When the COVID-19 epidemic swept the world in early 2020, when it caused the credit crisis, the scope of powers and responsibilities of the world's central banks expanded from buying sovereign bonds to buying corporate bonds, but as the Federal Reserve launched a shrinking program, the Bank of England is also selling 20 billion pounds of bonds held, only the ECB still has 320 billion euros of investment-grade euro corporate bonds to sell. As asset purchases by major central banks stagnate, credit conditions in emerging markets will be tighter.

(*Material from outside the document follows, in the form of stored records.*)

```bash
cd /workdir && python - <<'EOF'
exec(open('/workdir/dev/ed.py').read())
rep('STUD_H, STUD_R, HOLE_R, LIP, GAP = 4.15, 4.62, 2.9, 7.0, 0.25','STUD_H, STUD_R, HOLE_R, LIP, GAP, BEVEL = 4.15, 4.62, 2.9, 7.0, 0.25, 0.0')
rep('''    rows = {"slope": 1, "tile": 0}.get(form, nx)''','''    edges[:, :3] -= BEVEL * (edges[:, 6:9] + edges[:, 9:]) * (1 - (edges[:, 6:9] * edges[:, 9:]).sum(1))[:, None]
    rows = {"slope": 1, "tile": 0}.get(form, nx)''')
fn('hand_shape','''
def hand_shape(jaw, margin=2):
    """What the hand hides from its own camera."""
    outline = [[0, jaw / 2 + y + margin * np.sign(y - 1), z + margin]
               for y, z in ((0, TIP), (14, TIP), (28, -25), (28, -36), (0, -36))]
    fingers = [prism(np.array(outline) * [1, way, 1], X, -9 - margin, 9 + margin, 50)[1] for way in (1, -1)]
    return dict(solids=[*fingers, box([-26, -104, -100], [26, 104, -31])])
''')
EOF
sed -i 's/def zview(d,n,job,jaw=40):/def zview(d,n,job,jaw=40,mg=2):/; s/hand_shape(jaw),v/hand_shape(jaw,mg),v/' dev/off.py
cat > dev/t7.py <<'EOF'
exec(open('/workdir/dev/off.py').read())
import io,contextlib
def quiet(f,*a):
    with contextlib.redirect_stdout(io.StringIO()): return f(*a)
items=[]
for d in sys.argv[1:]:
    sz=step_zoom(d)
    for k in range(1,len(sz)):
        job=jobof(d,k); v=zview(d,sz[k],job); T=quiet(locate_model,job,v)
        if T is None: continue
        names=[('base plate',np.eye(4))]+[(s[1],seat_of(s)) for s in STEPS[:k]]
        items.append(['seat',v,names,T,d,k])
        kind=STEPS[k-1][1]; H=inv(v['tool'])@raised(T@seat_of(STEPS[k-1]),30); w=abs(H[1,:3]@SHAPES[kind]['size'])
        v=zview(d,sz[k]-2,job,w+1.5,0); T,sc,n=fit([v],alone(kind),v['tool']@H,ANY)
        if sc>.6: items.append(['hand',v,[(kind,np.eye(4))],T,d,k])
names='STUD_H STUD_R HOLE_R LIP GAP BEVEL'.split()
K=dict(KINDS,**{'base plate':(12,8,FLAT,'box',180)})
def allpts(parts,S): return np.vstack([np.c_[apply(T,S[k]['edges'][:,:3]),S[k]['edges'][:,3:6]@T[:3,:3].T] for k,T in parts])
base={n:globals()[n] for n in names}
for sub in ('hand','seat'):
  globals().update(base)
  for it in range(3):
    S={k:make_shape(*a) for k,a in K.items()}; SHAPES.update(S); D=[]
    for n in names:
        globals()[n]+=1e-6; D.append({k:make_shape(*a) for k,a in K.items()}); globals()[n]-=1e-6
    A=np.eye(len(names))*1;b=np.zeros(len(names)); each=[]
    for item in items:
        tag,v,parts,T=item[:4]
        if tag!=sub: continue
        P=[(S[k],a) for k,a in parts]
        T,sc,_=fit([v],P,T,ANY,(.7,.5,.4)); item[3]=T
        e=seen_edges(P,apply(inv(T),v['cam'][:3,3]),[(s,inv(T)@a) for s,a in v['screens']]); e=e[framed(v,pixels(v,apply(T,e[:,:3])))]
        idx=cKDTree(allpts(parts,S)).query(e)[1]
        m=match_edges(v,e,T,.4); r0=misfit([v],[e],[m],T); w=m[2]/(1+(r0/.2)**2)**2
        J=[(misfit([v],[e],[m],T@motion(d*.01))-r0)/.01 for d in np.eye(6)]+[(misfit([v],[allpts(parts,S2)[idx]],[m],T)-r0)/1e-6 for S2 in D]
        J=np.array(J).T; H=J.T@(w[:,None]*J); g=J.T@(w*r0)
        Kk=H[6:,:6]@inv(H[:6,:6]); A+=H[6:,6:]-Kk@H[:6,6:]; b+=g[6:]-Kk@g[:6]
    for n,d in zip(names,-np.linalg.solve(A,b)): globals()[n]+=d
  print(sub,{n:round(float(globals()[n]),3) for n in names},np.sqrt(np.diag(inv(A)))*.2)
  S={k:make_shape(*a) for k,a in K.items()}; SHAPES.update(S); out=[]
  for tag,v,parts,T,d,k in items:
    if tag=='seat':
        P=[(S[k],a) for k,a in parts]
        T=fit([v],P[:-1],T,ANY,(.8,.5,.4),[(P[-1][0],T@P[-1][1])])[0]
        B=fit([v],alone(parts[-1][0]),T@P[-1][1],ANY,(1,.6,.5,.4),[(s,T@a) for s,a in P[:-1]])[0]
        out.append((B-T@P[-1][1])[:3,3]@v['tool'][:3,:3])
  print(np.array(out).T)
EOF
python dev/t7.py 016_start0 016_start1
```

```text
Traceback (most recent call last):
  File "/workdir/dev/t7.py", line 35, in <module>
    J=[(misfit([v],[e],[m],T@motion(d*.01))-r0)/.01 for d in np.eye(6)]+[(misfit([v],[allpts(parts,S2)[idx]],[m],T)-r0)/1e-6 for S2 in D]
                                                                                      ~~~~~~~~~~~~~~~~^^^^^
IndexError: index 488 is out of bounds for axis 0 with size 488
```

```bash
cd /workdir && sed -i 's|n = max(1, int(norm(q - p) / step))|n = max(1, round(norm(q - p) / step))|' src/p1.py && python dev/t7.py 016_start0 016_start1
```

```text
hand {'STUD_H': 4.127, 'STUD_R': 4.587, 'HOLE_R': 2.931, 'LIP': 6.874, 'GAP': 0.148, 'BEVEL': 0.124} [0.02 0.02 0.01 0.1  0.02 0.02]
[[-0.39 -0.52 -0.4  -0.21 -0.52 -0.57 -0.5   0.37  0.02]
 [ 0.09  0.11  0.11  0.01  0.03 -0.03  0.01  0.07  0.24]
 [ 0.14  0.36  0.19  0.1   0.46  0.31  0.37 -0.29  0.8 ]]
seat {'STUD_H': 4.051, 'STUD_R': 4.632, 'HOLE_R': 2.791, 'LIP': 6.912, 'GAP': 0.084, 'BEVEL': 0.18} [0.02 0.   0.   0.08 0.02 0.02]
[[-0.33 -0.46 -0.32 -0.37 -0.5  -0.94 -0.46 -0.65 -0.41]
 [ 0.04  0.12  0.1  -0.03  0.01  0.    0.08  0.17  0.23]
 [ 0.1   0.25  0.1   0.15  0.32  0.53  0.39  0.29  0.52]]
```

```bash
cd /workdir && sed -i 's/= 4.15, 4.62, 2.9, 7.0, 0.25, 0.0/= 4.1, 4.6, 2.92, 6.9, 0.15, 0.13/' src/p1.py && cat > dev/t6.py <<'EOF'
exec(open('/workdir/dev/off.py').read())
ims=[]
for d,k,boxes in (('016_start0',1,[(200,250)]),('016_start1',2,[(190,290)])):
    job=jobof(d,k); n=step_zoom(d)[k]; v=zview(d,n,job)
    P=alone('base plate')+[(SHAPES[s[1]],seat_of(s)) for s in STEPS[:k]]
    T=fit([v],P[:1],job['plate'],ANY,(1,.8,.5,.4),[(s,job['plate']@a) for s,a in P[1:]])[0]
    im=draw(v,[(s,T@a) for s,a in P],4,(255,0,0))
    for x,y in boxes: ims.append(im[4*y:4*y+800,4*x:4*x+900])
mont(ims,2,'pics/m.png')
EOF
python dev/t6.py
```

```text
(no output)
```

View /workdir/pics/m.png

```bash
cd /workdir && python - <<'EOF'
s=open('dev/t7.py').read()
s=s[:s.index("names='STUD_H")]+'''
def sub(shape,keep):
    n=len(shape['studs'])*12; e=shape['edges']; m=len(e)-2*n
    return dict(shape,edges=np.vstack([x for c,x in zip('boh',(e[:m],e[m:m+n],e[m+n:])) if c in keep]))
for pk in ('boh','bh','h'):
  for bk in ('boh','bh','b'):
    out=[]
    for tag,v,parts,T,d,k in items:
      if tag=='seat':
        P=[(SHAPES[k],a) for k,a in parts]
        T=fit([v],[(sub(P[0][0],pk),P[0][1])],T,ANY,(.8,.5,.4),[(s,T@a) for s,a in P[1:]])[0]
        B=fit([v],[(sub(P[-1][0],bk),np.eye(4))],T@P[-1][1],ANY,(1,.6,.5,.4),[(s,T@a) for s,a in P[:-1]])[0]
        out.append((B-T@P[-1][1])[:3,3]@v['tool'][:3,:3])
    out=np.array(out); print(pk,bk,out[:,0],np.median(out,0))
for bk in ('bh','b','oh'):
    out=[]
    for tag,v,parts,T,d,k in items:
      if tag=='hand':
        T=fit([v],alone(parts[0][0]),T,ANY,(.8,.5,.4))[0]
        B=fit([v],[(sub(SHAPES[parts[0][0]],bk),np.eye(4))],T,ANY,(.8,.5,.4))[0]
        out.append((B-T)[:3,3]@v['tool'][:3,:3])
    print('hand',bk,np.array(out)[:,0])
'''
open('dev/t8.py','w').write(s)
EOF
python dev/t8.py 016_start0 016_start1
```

Judging from the list of G7 sanctions alone, it is likely to be punished not only by Russia, but also by Ukraine and the bonds and equities of the region's periphery, such as Polish and Finnish companies with large exposure to Russia and Ukraine.

Although there are no direct sanctions, the price of Ukrainian bonds in the storm of this military operation has fallen even more than that of Russia, and the greater risk lies in bonds that are due in the near future. the next noteworthy $7.75% coupon debt due in September 2022 currently has $912 million outstanding.

Ukraine, which currently has an international debt of about $23 billion, is negotiating with the IMF to secure a credit line of $700m. Although Biden and Western governments have promised aid, the attitude of the West may be different if Ukraine has become a "puppet" of Russia by then.